A home is a one-time investment for many people in India. Therefore, most people want to ensure that their home is big enough for their future. In India, affordability determines many factors surrounding a home, be it the size, location or quality. With the availability of home loans in the country, affordability has risen for many home buyers. However, one’s home loan eligibility depends on their age, income level, existing loans that are being repaid, etc. Lenders often have strict norms that determine an applicant’s home loan EMI in combination with all the other loan EMIs presently being repaid. The EMI cannot exceed a certain income level or take-home pay of the applicant.
Not many people can afford to showcase sufficient income to avail a home loan or justify the EMI repayment capability. This is when the need for a co-applicant comes into the picture. Here we will highlight the benefits of apply for a home loan with a co-applicant.
Does home loan eligibility improve with a co-applicant?
To increase your home loan eligibility, you can add a co-applicant who has an independent income source. The lender will consider the co-applicant’s income while assessing the main applicant’s repayment capacity. Therefore, there are higher chances of the loan amount being approved with a co-applicant.
In most cases, an immediate family member can be a co-applicant in a home loan. The co-applicant can be salaried or self-employed. Non-Resident Indians or NRIs are also eligible to be co-applicants.
What is the difference between a co-applicant and co-owner?
It is important to understand the difference between a co-owner and a co-applicant before making a home loan application. A co-owner is a joint owner of the house or property. A co-applicant, on the other hand, may not necessarily be a part-owner of the house or property. The key factor is that co-owners of a house or property have to be co-applicants of the home loan. However, all co-applicants need not be co-owners since only their income is considered for loan approval.
What are the benefits of adding co-applicant to home loans?
There are two primary benefits of a joint home loan:
- Higher loan eligibility:
By pooling incomes of applicants and co-applicant together through a joint home loan, the eligibility of the applicants’ increases and they can avail a higher loan amount. This way, they can afford a bigger or better home through a joint loan.
- Higher tax benefits:
By making a joint home loan application the co-applicants can enjoy tax deduction on home loans separately. This is, provided they are both co-owners of the house or property and each of them contributes to the home loan repayment. Here are some important points to note on tax benefits:
- Principal repayments can be claimed as deduction under Section 80C of the Income Tax Act up to a maximum of Rs. 1.50 lakhs.
- Interest payments on home loans can be claimed as tax deduction under Section 24 up to a maximum of Rs. 2 lakhs if the house or property is self-occupied.
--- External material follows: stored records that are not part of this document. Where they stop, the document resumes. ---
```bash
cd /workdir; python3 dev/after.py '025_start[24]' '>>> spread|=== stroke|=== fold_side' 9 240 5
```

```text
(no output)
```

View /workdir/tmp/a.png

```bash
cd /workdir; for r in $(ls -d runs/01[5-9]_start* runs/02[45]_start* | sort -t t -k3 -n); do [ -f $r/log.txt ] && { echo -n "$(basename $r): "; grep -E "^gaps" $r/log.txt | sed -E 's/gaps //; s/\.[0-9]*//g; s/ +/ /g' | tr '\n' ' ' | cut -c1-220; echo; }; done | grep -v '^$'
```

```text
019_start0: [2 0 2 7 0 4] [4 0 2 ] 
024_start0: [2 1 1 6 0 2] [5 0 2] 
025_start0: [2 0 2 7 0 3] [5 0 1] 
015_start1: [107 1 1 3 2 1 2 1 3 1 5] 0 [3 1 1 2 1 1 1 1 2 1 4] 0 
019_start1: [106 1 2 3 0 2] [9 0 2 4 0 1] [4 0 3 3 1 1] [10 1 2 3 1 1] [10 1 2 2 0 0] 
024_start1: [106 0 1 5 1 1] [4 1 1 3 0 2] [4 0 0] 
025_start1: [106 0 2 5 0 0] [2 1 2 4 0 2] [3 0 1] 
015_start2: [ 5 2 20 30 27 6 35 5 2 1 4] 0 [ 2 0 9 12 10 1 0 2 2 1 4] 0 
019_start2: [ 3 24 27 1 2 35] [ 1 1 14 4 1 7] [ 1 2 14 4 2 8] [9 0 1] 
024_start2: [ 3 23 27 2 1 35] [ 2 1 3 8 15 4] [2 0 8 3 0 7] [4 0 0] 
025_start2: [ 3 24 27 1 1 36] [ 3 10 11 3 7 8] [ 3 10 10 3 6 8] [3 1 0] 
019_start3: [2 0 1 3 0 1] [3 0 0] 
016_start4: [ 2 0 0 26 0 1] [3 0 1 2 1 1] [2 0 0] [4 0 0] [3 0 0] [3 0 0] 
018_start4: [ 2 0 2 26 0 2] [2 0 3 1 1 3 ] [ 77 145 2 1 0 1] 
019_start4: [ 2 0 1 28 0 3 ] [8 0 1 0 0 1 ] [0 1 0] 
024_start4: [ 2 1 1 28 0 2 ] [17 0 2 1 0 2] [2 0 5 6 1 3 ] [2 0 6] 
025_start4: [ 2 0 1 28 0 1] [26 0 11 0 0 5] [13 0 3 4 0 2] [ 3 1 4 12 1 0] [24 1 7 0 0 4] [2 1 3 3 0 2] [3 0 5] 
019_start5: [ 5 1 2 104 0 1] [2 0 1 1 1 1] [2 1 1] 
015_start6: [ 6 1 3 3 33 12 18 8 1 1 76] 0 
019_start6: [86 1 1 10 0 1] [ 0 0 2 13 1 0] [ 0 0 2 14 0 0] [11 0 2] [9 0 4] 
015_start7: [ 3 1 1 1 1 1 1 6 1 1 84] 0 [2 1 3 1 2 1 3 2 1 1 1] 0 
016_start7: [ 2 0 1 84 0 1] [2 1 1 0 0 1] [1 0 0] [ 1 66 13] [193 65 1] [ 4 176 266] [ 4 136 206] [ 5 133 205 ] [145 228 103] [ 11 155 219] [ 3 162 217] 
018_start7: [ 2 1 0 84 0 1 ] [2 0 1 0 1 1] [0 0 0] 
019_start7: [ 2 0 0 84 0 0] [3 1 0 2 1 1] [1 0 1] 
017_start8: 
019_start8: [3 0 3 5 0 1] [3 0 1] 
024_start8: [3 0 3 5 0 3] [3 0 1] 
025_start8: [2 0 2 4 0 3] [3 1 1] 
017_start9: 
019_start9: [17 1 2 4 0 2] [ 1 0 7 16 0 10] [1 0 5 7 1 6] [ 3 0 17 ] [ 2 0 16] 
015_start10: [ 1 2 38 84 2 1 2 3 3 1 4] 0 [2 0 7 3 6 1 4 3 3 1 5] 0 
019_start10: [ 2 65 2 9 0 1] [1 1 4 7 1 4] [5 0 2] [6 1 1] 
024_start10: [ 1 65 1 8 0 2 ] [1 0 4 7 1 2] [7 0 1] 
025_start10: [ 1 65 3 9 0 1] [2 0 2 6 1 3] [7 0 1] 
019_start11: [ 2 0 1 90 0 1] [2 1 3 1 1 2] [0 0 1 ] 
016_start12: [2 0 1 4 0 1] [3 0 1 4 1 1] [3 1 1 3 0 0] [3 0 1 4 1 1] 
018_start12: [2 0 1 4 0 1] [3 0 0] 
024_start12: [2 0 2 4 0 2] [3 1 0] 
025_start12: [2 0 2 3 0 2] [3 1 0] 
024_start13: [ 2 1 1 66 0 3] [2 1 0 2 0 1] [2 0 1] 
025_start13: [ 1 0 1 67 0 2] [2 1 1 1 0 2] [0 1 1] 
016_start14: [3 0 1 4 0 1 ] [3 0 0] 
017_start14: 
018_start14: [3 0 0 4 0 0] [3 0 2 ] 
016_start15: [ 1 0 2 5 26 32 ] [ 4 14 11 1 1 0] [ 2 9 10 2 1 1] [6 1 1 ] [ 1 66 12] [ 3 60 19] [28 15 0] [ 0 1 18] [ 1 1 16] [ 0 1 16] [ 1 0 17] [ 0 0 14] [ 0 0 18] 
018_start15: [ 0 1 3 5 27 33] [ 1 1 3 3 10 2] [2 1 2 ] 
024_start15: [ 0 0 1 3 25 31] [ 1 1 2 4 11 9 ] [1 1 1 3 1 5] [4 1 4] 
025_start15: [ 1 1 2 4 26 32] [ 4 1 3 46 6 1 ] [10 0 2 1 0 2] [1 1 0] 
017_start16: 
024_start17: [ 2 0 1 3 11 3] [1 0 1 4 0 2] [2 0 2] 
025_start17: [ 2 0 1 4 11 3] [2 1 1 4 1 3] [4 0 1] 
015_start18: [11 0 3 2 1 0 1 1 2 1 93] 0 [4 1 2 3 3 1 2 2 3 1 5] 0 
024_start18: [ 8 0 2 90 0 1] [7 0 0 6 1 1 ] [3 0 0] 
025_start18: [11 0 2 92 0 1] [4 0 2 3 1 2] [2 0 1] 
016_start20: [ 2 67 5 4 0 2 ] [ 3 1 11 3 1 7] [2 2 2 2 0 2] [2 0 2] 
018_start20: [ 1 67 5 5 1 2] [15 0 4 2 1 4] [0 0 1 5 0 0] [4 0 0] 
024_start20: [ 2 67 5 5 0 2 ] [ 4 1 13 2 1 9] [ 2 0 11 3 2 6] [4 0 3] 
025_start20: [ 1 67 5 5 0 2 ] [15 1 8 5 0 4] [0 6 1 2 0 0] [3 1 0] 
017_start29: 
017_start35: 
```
In case the house or property is let out, the entire interest amount is eligible for a tax deduction and there is no maximum limit.
In the case of a joint home loan, each co-applicant is individually eligible for the above-mentioned deduction. Thus, the collective tax benefits are larger when compared to single applicant loans.
The final amount of tax benefit available for each co-applicant is in proportion to his/her contribution towards principal and interest repayment. This is, subject to the limits stated above. Co-applicants can thus plan the amount of tax benefits to be availed and thereby decide the proportion of a loan that each will repay.
What factors should you consider while making a joint home loan application?
While in most cases it can be beneficial to take a joint home loan, mentioned below are situations in which one should avoid applying for a joint home loan:
- An applicant’s eligibility as a single applicant meets the loan requirement.
- An applicant has a low credit rating due to poor credit history.
- The applicant is repaying an ongoing loan which is as per his/her maximum loan eligibility.
- The applicant is currently purchasing a lower value property and has intentions to purchase a larger property for self-occupancy in the future.
- An applicant is about to retire in the near future.
Home loan repayment is the joint and also individual responsibility of all home loan co-applicant. Loan repayments can be made in any way that is comfortable for the applicants either by separately making the EMI payment or through a joint bank account.
To avail of a home loan quickly and smoothly, it is essential to furnish proper home loan documents including KYC (proof of identity and address), income and property papers. These documents are considered by lenders before processing a home loan application. KYC documents of all co-applicants must be submitted to the lender, however, income proof of only co-applicants whose income is considered for loan appraisal must be submitted.
A joint home loan is beneficial in acquiring a better and larger home and also in bringing down the total cost of a home through higher tax benefits. More importantly, the shared responsibility of home loan servicing also brings down an applicant’s loan repayment burden.